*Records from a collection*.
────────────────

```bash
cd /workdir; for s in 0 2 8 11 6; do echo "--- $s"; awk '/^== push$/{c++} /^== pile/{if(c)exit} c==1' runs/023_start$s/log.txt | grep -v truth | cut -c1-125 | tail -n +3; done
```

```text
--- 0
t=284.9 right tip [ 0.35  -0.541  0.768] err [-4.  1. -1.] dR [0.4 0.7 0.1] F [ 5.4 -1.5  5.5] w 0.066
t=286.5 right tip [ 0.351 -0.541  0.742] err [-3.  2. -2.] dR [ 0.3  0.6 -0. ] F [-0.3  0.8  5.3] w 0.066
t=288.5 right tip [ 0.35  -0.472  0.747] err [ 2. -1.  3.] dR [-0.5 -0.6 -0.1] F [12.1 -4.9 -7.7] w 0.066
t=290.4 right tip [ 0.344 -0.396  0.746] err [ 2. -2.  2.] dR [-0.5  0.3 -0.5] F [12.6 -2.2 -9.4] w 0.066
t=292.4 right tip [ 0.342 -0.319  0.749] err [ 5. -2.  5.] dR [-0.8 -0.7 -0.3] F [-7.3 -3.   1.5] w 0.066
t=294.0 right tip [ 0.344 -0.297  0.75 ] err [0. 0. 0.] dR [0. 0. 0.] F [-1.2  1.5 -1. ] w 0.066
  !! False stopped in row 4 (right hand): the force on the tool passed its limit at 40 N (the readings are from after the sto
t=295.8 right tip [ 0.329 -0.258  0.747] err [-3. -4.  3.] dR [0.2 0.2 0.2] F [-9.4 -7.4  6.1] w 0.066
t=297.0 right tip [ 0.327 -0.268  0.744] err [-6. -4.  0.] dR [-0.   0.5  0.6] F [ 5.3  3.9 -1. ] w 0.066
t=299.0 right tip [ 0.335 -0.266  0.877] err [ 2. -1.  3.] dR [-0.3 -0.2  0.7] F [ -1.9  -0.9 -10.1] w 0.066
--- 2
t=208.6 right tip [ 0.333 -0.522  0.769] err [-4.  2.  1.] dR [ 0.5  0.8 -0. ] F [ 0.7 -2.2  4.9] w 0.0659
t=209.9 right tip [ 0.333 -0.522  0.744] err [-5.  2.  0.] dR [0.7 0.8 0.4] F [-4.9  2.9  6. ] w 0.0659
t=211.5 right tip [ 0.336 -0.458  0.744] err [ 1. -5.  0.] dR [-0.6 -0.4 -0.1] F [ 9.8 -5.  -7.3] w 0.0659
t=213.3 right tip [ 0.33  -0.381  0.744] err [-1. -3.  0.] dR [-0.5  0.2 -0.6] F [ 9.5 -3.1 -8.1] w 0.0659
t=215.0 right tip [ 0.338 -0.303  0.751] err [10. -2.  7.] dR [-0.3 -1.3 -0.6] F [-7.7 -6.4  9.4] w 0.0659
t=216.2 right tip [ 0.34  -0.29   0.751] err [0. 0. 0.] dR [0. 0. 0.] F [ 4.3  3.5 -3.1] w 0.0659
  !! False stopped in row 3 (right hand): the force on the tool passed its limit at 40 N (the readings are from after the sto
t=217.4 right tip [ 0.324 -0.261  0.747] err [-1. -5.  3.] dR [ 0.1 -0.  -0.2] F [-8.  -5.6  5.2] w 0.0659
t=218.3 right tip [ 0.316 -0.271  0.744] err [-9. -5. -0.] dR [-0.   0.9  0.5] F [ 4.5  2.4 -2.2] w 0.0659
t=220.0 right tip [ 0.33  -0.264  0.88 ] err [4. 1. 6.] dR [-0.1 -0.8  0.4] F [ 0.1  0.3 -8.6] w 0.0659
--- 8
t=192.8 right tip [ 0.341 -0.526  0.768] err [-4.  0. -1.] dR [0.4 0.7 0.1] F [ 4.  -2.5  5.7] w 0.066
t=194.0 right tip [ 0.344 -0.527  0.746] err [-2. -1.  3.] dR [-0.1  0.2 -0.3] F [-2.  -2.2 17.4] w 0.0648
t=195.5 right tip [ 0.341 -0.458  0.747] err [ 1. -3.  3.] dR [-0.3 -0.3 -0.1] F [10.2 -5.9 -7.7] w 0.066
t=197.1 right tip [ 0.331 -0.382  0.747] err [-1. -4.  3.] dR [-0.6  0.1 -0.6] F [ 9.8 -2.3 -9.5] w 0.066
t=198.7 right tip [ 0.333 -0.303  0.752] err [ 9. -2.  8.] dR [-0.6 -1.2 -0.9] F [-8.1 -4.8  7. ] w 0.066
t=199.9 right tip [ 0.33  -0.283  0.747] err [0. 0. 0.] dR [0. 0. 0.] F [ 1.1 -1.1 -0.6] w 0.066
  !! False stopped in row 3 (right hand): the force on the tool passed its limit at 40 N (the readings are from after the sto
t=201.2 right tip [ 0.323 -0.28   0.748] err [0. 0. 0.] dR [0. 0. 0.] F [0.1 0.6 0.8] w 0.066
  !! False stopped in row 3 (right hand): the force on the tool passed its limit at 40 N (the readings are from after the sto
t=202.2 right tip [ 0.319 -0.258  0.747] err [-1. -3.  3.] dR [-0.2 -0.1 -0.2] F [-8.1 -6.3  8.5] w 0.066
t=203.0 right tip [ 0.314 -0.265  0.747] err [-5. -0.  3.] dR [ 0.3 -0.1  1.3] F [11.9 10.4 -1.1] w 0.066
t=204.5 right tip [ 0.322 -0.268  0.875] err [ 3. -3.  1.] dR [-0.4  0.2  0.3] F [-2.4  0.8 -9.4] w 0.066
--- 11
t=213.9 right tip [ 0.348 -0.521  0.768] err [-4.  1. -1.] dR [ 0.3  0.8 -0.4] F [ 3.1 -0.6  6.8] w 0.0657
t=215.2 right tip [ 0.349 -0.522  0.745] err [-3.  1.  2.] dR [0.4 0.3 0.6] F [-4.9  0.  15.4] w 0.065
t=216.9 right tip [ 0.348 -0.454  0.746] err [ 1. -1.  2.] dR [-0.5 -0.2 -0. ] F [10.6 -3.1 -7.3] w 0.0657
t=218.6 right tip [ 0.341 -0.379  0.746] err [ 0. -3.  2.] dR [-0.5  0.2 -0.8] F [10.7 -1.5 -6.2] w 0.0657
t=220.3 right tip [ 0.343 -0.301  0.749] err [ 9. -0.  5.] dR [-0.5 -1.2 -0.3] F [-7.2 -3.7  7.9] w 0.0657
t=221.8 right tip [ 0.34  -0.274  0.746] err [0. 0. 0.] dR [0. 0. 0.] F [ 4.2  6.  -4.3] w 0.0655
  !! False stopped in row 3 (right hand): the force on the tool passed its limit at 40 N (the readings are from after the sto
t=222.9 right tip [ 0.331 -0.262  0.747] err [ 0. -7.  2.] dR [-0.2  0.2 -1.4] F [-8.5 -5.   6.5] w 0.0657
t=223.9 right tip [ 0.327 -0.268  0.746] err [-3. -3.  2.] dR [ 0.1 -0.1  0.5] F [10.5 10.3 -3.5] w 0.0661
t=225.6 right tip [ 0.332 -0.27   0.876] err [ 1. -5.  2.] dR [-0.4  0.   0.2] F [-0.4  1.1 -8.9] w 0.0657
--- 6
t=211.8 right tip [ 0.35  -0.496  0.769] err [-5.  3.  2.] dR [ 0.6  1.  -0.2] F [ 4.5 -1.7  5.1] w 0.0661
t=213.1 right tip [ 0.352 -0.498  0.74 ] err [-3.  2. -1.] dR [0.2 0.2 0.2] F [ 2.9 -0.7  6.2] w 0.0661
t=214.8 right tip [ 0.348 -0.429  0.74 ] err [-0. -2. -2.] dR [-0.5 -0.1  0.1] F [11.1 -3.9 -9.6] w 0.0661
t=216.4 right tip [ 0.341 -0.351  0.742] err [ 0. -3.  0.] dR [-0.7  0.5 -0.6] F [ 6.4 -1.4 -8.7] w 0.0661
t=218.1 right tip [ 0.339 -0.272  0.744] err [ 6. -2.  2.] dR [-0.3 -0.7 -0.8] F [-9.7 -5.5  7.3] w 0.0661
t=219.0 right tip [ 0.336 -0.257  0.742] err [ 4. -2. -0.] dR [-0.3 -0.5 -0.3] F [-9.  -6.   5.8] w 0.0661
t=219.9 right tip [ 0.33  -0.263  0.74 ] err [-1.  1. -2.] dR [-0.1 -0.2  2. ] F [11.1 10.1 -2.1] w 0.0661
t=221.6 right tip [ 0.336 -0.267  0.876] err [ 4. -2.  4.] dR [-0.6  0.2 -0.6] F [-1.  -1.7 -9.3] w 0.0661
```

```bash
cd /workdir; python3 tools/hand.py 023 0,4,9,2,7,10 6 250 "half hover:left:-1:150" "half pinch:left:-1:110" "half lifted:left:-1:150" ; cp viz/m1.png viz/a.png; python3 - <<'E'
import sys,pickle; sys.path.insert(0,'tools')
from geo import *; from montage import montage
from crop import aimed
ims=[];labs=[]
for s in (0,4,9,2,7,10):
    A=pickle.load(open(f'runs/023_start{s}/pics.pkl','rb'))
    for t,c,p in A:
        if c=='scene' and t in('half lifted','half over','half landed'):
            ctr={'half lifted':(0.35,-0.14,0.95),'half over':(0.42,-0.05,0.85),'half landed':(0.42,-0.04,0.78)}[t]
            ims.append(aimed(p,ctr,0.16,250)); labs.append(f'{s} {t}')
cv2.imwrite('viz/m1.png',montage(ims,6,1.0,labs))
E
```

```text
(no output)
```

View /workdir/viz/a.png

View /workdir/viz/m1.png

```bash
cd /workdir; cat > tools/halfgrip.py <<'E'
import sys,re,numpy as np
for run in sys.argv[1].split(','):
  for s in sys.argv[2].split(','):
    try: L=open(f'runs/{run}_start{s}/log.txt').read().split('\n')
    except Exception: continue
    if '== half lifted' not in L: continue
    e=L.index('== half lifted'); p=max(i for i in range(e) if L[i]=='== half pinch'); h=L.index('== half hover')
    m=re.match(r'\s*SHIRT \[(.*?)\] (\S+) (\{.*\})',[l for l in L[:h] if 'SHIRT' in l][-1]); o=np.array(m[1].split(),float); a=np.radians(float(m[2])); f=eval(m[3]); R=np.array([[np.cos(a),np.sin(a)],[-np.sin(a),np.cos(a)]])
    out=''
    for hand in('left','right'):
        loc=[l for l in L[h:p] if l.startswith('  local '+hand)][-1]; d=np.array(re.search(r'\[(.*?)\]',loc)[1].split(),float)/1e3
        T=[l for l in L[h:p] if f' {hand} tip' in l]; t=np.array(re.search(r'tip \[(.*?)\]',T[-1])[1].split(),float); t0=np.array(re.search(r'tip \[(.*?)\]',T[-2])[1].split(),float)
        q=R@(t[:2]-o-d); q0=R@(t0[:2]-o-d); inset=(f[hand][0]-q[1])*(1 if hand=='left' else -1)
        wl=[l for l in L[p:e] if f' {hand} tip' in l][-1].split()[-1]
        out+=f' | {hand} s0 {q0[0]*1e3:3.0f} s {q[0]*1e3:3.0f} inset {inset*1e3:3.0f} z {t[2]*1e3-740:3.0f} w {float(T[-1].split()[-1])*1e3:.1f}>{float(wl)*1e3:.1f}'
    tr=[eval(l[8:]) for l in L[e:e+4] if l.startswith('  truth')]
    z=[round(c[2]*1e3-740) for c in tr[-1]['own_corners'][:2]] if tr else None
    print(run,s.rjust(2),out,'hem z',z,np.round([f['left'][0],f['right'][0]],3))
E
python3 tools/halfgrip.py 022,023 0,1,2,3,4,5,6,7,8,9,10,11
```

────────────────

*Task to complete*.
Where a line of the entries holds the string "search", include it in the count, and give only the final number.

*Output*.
2